There are more than two ways in Java 8

String[] alphabet = new String[]{"A", "B", "C"};

The difference is in the type of the return value:

  1. Stream#findAny():

    Returns an Optional describing some element of the stream, or an empty Optional if the stream is empty.

    String result1 = Arrays.stream(alphabet)
            .filter("a"::equalsIgnoreCase)
            .findAny()
            .orElse("none match");
    
  2. Stream#findFirst()

    Returns an Optional describing the first element of this stream, or an empty Optional if the stream is empty. If the stream has no encounter order, then any element may be returned.

    String result2 = Arrays.stream(alphabet)
            .filter("a"::equalsIgnoreCase)
            .findFirst()
            .orElse("none match");
    
  3. Stream#count()

    Returns the count of elements in this stream. This is a special case of a reduction and is equivalent to:

    return mapToLong(e -> 1L).sum();
    
    boolean result3 = Arrays.stream(alphabet)
            .filter("a"::equalsIgnoreCase)
            .count() > 0;
    
  4. Stream#anyMatch(Predicate)

    Returns whether any elements of this stream match the provided Predicate. May not evaluate the predicate on all elements if not necessary for determining the result. If the stream is empty then false is returned and the predicate is not evaluated.

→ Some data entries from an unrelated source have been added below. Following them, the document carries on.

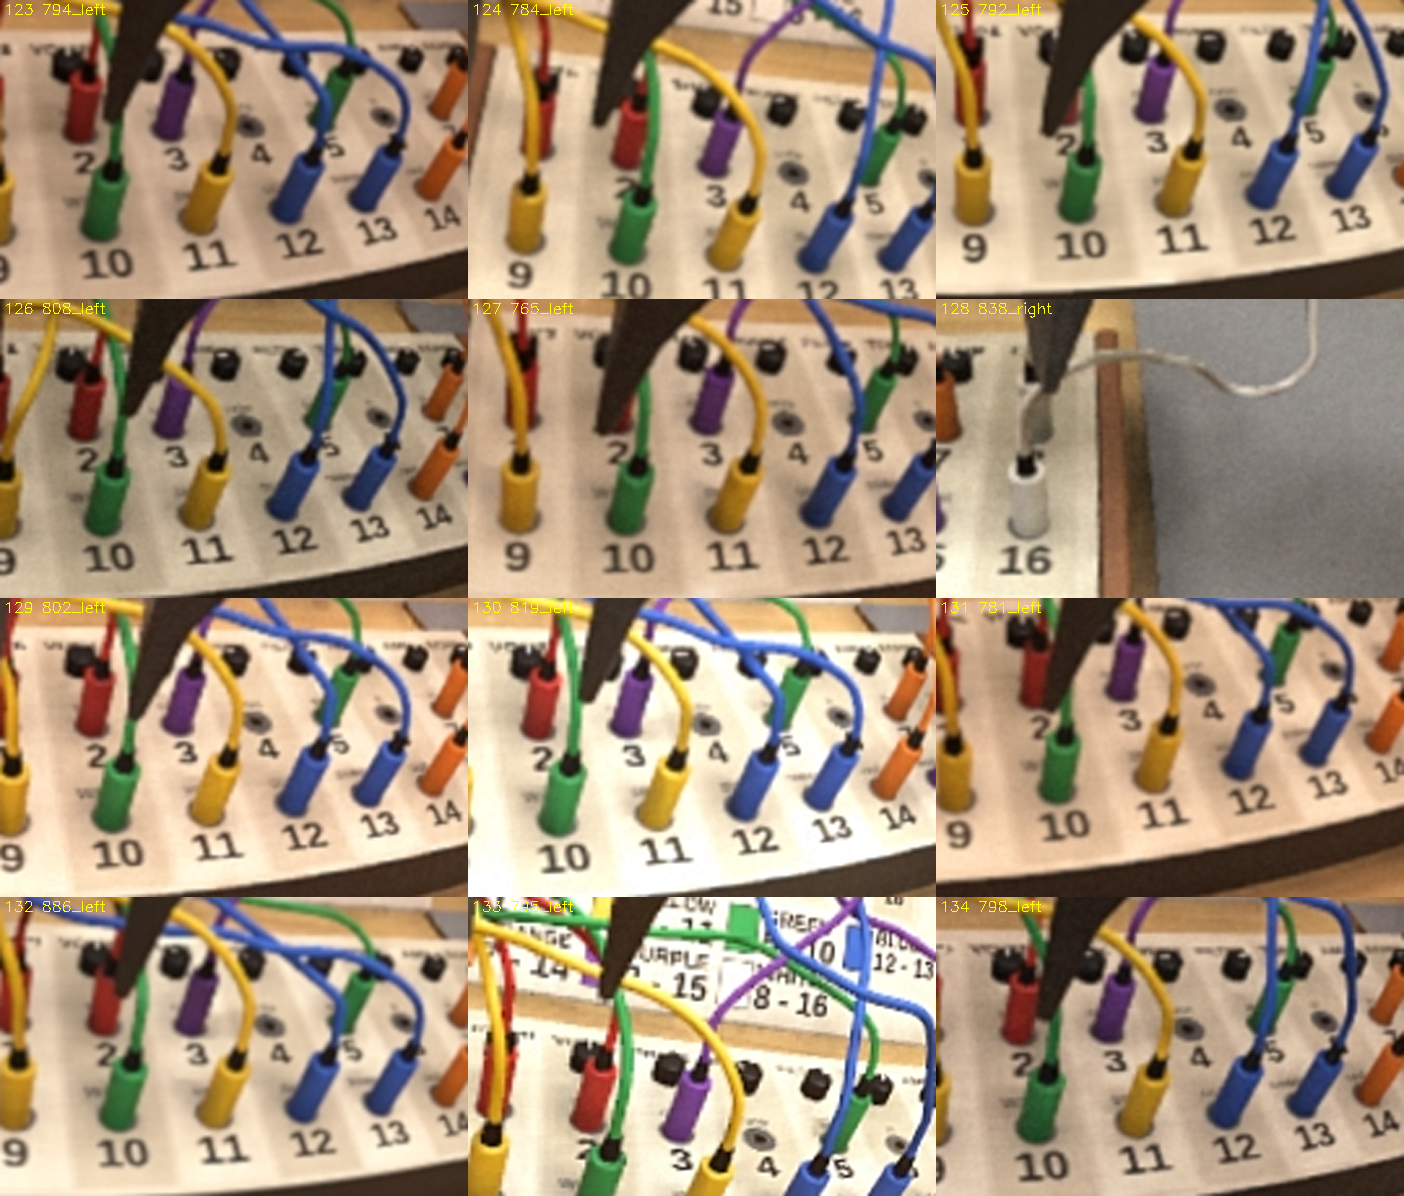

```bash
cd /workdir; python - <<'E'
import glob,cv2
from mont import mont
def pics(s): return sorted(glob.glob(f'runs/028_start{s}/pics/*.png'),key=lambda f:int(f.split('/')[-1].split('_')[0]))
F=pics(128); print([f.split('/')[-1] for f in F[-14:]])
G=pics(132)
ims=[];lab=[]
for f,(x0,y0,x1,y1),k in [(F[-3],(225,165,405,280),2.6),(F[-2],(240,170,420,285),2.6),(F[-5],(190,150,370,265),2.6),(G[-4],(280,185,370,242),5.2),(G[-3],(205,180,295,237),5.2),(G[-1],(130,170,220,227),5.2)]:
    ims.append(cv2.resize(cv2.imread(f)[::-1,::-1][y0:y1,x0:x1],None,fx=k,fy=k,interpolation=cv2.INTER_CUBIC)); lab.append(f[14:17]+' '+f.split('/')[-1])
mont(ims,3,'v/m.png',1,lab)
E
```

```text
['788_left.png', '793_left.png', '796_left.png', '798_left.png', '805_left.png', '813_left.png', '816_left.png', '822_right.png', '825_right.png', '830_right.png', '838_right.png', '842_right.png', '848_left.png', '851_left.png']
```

    boolean result4 = Arrays.stream(alphabet)
            .anyMatch("a"::equalsIgnoreCase);
    
  5. Stream#allMatch(Predicate)

    Returns whether all elements of this stream match the provided Predicate. May not evaluate the predicate on all elements if not necessary for determining the result. If the stream is empty then true is returned and the predicate is not evaluated.